Brain tumors can present as dementia and this is why some of them can be misdiagnosed, especially where there are no other symptoms or someone presents with very mild additional symptoms. As a tumor grows, it kills the cells surrounding it and this results in memory loss. The tumor’s location is often the biggest determinant of the extent of memory loss.

Chemotherapy used to treat certain tumors and cancers can also cause memory loss, although the link between cancer and memory loss has not been studied as extensively as it should be.

Diabetes

One of the reasons why diabetes is so devastating is that it affects multiple organs and parts of the body. Diabetes can be made worse by both hypo- and hyperglycemia and there is clinical proof that diabetes does have a huge impact on memory.

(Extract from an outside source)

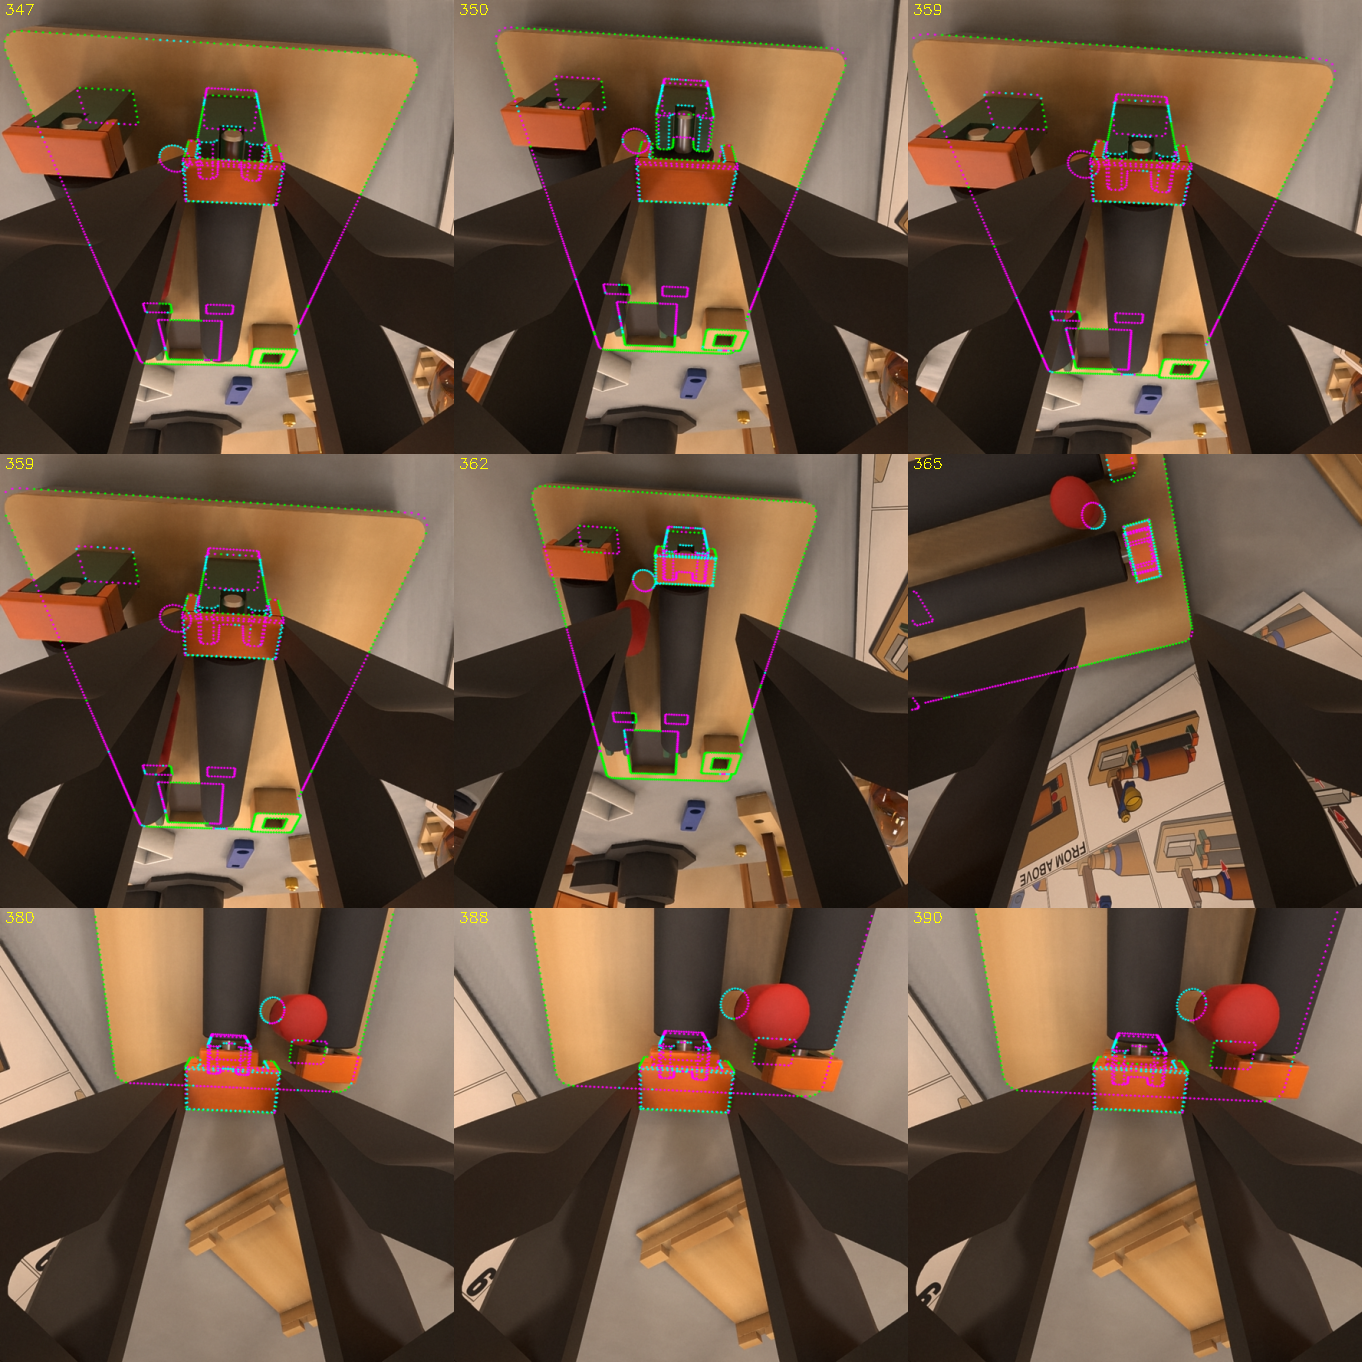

If you suspect that your memory issues are being caused by treated or untreated diabetes, it is always a good idea to reach out to your doctor to have it treated. It is also important to keep an eye on your blood sugar levels to ensure they stay within range so that hypo- or hyperglycemia does not cause further memory issues.

Losing your memories and forgetting things can be devastated. It is always a good idea to see a doctor so they can get to the root of the problem. While you may not be able to get your memory back in most cases, the interventions made might help you keep more of your memories.